L’investimento in argento presenta vantaggi ma anche rischi. I punti di forza includono una forte domanda industriale, in particolare in ambiti green e tecnologici, una produzione limitata, difficilmente espandibile nel breve-medio termine, un valido supporto per una diversificazione intelligente in portafogli dominati da azioni e obbligazioni, e la natura di asset reale, capace di offrire una certa protezione dall’inflazione. Tuttavia, non mancano le criticità: l’argento è un asset molto volatile, più dell’oro, e la sua performance è legata all’andamento dell’economia globale. Inoltre, esistono costi di copertura valutaria da considerare, specialmente nel contesto attuale di differenziale tra i tassi USA e quelli dell’Eurozona. Infine, l’argento non genera reddito, come interessi o dividendi.
All’interno di un portafoglio europeo, l’argento può rappresentare una quota del 5–10% della componente alternativa o reale, particolarmente indicata per chi cerca una diversificazione oltre i classici strumenti finanziari, per chi crede nella transizione energetica e nell’innovazione tecnologica, oppure per chi desidera una protezione dall’inflazione più dinamica rispetto all’oro. Un esempio di portafoglio con esposizione all’argento, pensato per un profilo aggressivo con orizzonte temporale di 3–7 anni, potrebbe essere così strutturato: azioni globali al 60% (tenendo conto della potenziale sovraesposizione agli Stati Uniti e al dollaro se si utilizza un solo ETF), obbligazioni globali hedged al 20% con una durata consigliata di 5 anni, oro fisico hedged al 5% come bene rifugio, argento fisico hedged al 5% come scommessa mirata, e liquidità o titoli di Stato a breve termine al 10% come protezione di base.
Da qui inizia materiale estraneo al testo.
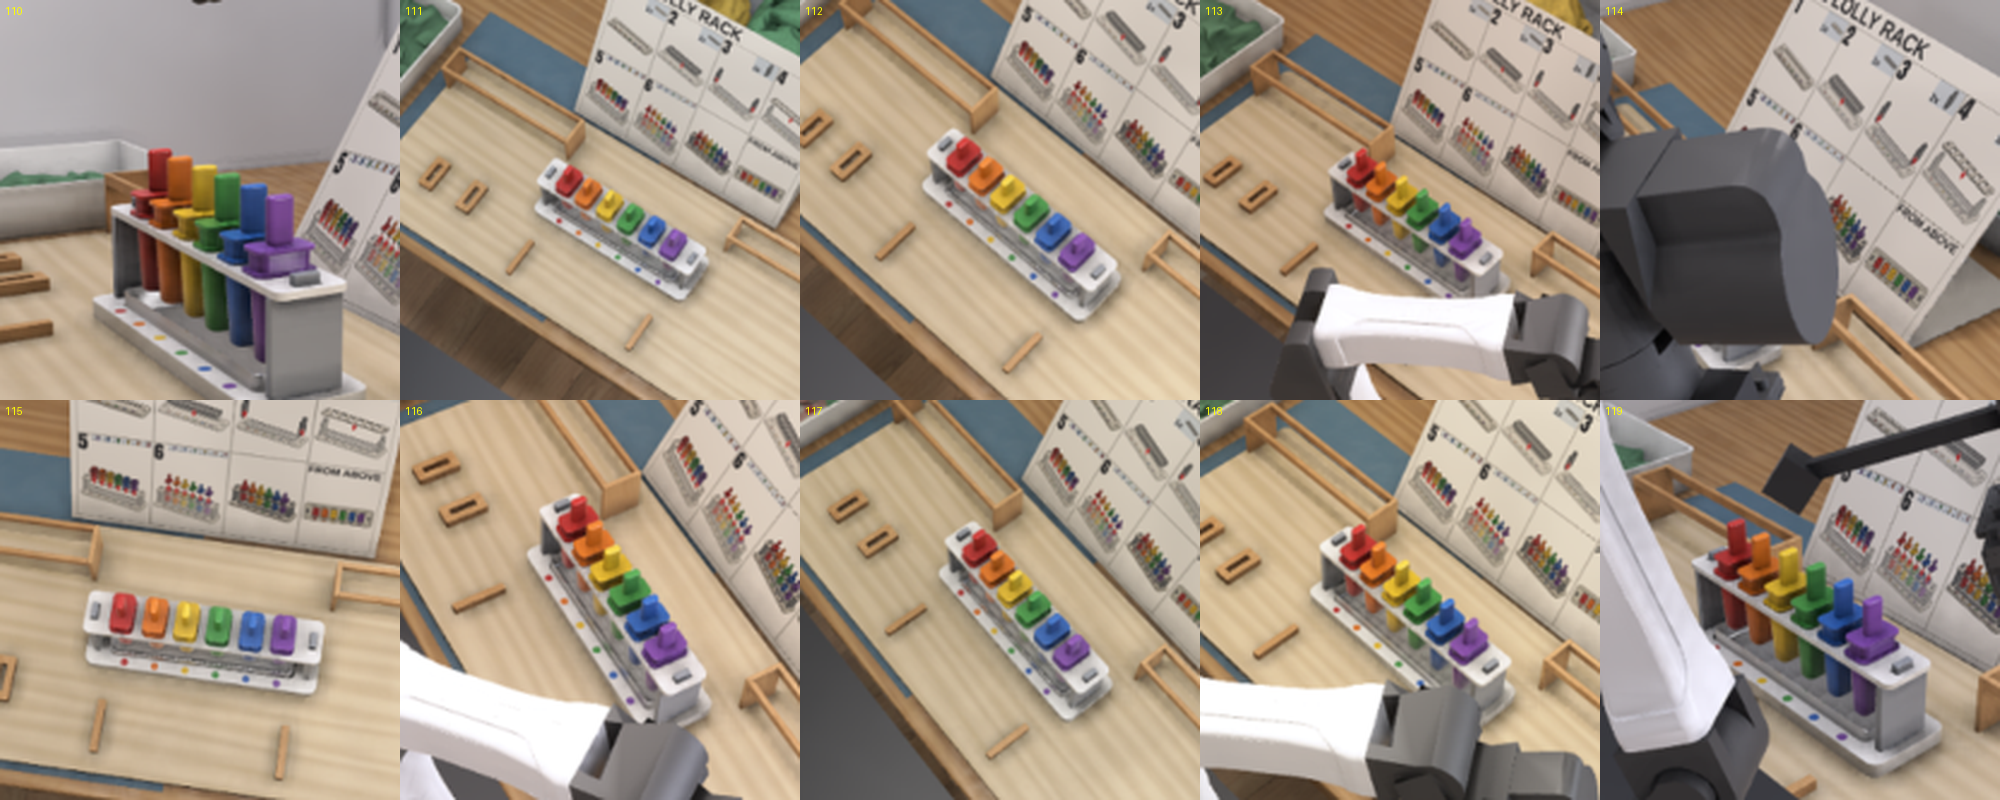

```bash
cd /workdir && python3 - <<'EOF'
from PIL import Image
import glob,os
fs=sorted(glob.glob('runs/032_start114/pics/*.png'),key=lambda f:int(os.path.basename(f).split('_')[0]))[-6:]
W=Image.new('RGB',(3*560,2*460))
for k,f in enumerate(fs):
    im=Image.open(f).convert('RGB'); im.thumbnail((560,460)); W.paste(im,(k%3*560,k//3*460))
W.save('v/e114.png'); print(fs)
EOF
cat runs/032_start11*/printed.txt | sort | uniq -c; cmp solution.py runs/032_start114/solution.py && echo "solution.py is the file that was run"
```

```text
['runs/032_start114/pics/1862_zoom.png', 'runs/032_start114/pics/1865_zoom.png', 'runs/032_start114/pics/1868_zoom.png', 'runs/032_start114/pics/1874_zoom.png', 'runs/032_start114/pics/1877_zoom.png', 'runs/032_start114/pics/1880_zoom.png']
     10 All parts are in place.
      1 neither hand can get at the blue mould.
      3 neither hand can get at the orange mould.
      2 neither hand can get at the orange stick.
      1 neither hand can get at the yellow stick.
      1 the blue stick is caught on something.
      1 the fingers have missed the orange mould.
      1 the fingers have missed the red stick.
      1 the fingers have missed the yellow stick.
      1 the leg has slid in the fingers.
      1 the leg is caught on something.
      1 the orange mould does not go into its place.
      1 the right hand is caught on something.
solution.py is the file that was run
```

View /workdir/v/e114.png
Dal punto di vista operativo, è importante monitorare e ribilanciare il portafoglio su base annuale, utilizzare ETF armonizzati UCITS e valutare l’opportunità di una consulenza personalizzata, anche in ottica di ottimizzazione fiscale. L’argento non è una scelta ovvia né priva di rischi, ma può trovare un posto in portafoglio grazie alla sua esposizione ai trend industriali e alla scarsità dell’offerta. Per l’investitore europeo, l’approccio più equilibrato è rappresentato dagli ETF fisici con copertura valutaria, integrati in una più ampia strategia di diversificazione intelligente.